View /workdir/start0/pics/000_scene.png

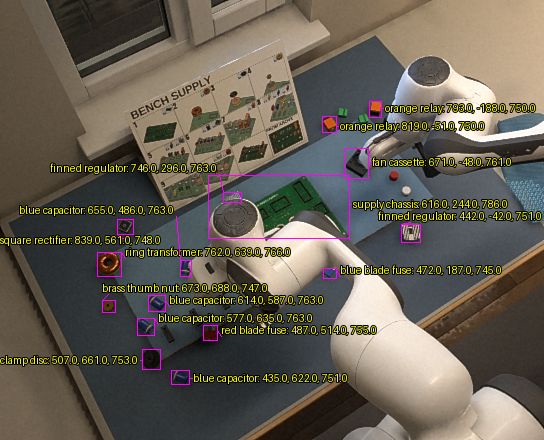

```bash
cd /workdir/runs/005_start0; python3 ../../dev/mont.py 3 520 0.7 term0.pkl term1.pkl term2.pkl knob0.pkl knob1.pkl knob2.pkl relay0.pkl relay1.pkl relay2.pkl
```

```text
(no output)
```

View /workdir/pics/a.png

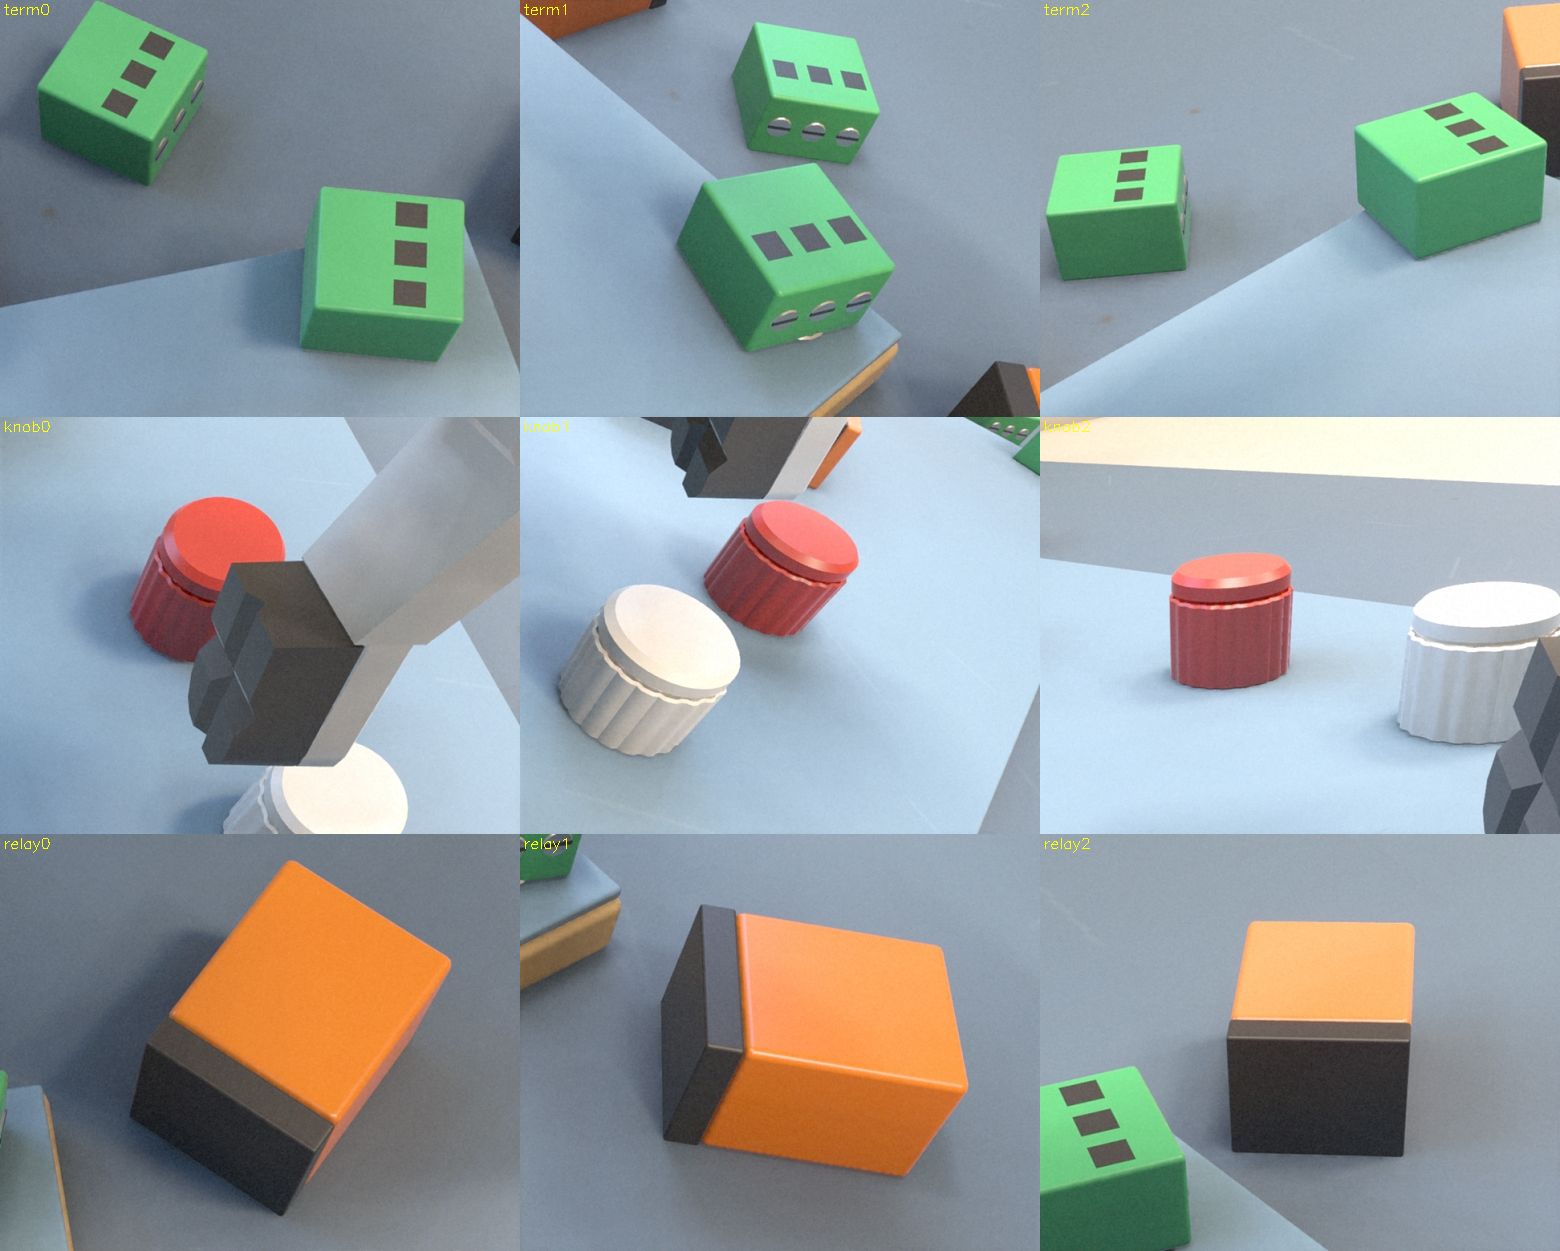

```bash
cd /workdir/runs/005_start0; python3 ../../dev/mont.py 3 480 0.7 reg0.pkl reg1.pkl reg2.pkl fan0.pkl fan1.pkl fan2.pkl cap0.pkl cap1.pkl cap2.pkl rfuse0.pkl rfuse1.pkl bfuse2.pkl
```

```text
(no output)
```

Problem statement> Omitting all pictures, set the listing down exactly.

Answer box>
View /workdir/start0/pics/000_scene.png


```bash
cd /workdir/runs/005_start0; python3 ../../dev/mont.py 3 520 0.7 term0.pkl term1.pkl term2.pkl knob0.pkl knob1.pkl knob2.pkl relay0.pkl relay1.pkl relay2.pkl
```

```text
(no output)
```

View /workdir/pics/a.png


```bash
cd /workdir/runs/005_start0; python3 ../../dev/mont.py 3 480 0.7 reg0.pkl reg1.pkl reg2.pkl fan0.pkl fan1.pkl fan2.pkl cap0.pkl cap1.pkl cap2.pkl rfuse0.pkl rfuse1.pkl bfuse2.pkl
```

```text
(no output)
```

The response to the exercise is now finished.